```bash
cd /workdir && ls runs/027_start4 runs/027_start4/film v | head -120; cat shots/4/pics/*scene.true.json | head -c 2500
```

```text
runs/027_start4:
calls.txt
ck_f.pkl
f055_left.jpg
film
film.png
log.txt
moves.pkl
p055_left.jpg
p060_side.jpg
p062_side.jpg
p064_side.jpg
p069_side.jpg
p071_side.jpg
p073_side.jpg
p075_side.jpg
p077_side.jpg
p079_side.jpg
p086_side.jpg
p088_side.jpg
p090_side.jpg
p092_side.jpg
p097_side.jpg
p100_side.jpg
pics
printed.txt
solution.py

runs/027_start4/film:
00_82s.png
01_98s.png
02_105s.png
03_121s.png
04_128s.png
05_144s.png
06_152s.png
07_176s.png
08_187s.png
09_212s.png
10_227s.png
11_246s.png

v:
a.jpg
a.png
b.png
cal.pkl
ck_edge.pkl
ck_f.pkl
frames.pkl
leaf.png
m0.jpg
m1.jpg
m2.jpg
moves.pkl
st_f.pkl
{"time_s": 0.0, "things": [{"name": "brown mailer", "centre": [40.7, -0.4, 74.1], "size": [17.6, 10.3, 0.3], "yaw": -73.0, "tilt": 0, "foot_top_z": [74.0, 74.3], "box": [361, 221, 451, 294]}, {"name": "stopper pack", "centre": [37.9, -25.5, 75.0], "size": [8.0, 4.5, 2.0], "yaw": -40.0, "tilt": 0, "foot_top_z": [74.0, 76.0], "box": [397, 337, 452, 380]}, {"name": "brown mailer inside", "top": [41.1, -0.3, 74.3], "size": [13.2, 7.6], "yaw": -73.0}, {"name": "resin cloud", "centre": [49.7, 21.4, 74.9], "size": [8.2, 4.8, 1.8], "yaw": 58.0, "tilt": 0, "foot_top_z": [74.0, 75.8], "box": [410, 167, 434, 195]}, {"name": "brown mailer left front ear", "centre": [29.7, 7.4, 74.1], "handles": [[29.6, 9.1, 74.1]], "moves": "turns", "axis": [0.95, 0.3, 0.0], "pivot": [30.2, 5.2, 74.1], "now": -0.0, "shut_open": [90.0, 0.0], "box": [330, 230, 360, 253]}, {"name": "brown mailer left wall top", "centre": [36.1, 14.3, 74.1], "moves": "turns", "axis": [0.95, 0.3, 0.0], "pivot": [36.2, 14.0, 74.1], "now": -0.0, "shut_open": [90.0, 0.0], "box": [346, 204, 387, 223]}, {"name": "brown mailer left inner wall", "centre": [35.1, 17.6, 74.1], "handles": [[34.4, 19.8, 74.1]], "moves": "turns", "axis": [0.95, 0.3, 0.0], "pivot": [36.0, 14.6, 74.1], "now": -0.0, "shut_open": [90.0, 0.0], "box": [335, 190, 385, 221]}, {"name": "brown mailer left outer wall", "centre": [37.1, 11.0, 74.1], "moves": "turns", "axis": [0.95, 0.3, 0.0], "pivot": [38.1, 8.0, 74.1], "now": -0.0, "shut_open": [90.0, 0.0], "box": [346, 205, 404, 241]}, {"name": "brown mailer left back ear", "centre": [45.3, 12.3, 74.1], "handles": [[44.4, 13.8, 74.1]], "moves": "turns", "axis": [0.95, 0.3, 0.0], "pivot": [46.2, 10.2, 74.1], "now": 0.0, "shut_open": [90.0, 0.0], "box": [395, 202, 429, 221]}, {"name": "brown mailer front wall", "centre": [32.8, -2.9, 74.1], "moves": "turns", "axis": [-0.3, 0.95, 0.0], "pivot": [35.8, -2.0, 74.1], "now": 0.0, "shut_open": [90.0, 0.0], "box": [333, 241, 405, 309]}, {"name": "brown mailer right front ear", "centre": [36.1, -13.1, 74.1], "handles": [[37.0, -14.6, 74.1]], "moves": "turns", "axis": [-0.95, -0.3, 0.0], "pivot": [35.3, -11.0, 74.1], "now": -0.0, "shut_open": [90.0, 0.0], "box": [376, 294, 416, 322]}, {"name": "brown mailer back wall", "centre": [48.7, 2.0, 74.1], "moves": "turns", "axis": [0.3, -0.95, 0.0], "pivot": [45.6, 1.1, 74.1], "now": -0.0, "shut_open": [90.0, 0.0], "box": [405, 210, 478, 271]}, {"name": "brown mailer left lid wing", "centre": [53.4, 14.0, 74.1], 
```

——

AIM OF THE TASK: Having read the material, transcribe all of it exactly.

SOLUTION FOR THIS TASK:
```bash
cd /workdir && ls runs/027_start4 runs/027_start4/film v | head -120; cat shots/4/pics/*scene.true.json | head -c 2500
```

```text
runs/027_start4:
calls.txt
ck_f.pkl
f055_left.jpg
film
film.png
log.txt
moves.pkl
p055_left.jpg
p060_side.jpg
p062_side.jpg
p064_side.jpg
p069_side.jpg
p071_side.jpg
p073_side.jpg
p075_side.jpg
p077_side.jpg
p079_side.jpg
p086_side.jpg
p088_side.jpg
p090_side.jpg
p092_side.jpg
p097_side.jpg
p100_side.jpg
pics
printed.txt
solution.py

runs/027_start4/film:
00_82s.png
01_98s.png
02_105s.png
03_121s.png
04_128s.png
05_144s.png
06_152s.png
07_176s.png
08_187s.png
09_212s.png
10_227s.png
11_246s.png

v:
a.jpg
a.png
b.png
cal.pkl
ck_edge.pkl
ck_f.pkl
frames.pkl
leaf.png
m0.jpg
m1.jpg
m2.jpg
moves.pkl
st_f.pkl
{"time_s": 0.0, "things": [{"name": "brown mailer", "centre": [40.7, -0.4, 74.1], "size": [17.6, 10.3, 0.3], "yaw": -73.0, "tilt": 0, "foot_top_z": [74.0, 74.3], "box": [361, 221, 451, 294]}, {"name": "stopper pack", "centre": [37.9, -25.5, 75.0], "size": [8.0, 4.5, 2.0], "yaw": -40.0, "tilt": 0, "foot_top_z": [74.0, 76.0], "box": [397, 337, 452, 380]}, {"name": "brown mailer inside", "top": [41.1, -0.3, 74.3], "size": [13.2, 7.6], "yaw": -73.0}, {"name": "resin cloud", "centre": [49.7, 21.4, 74.9], "size": [8.2, 4.8, 1.8], "yaw": 58.0, "tilt": 0, "foot_top_z": [74.0, 75.8], "box": [410, 167, 434, 195]}, {"name": "brown mailer left front ear", "centre": [29.7, 7.4, 74.1], "handles": [[29.6, 9.1, 74.1]], "moves": "turns", "axis": [0.95, 0.3, 0.0], "pivot": [30.2, 5.2, 74.1], "now": -0.0, "shut_open": [90.0, 0.0], "box": [330, 230, 360, 253]}, {"name": "brown mailer left wall top", "centre": [36.1, 14.3, 74.1], "moves": "turns", "axis": [0.95, 0.3, 0.0], "pivot": [36.2, 14.0, 74.1], "now": -0.0, "shut_open": [90.0, 0.0], "box": [346, 204, 387, 223]}, {"name": "brown mailer left inner wall", "centre": [35.1, 17.6, 74.1], "handles": [[34.4, 19.8, 74.1]], "moves": "turns", "axis": [0.95, 0.3, 0.0], "pivot": [36.0, 14.6, 74.1], "now": -0.0, "shut_open": [90.0, 0.0], "box": [335, 190, 385, 221]}, {"name": "brown mailer left outer wall", "centre": [37.1, 11.0, 74.1], "moves": "turns", "axis": [0.95, 0.3, 0.0], "pivot": [38.1, 8.0, 74.1], "now": -0.0, "shut_open": [90.0, 0.0], "box": [346, 205, 404, 241]}, {"name": "brown mailer left back ear", "centre": [45.3, 12.3, 74.1], "handles": [[44.4, 13.8, 74.1]], "moves": "turns", "axis": [0.95, 0.3, 0.0], "pivot": [46.2, 10.2, 74.1], "now": 0.0, "shut_open": [90.0, 0.0], "box": [395, 202, 429, 221]}, {"name": "brown mailer front wall", "centre": [32.8, -2.9, 74.1], "moves": "turns", "axis": [-0.3, 0.95, 0.0], "pivot": [35.8, -2.0, 74.1], "now": 0.0, "shut_open": [90.0, 0.0], "box": [333, 241, 405, 309]}, {"name": "brown mailer right front ear", "centre": [36.1, -13.1, 74.1], "handles": [[37.0, -14.6, 74.1]], "moves": "turns", "axis": [-0.95, -0.3, 0.0], "pivot": [35.3, -11.0, 74.1], "now": -0.0, "shut_open": [90.0, 0.0], "box": [376, 294, 416, 322]}, {"name": "brown mailer back wall", "centre": [48.7, 2.0, 74.1], "moves": "turns", "axis": [0.3, -0.95, 0.0], "pivot": [45.6, 1.1, 74.1], "now": -0.0, "shut_open": [90.0, 0.0], "box": [405, 210, 478, 271]}, {"name": "brown mailer left lid wing", "centre": [53.4, 14.0, 74.1], 
```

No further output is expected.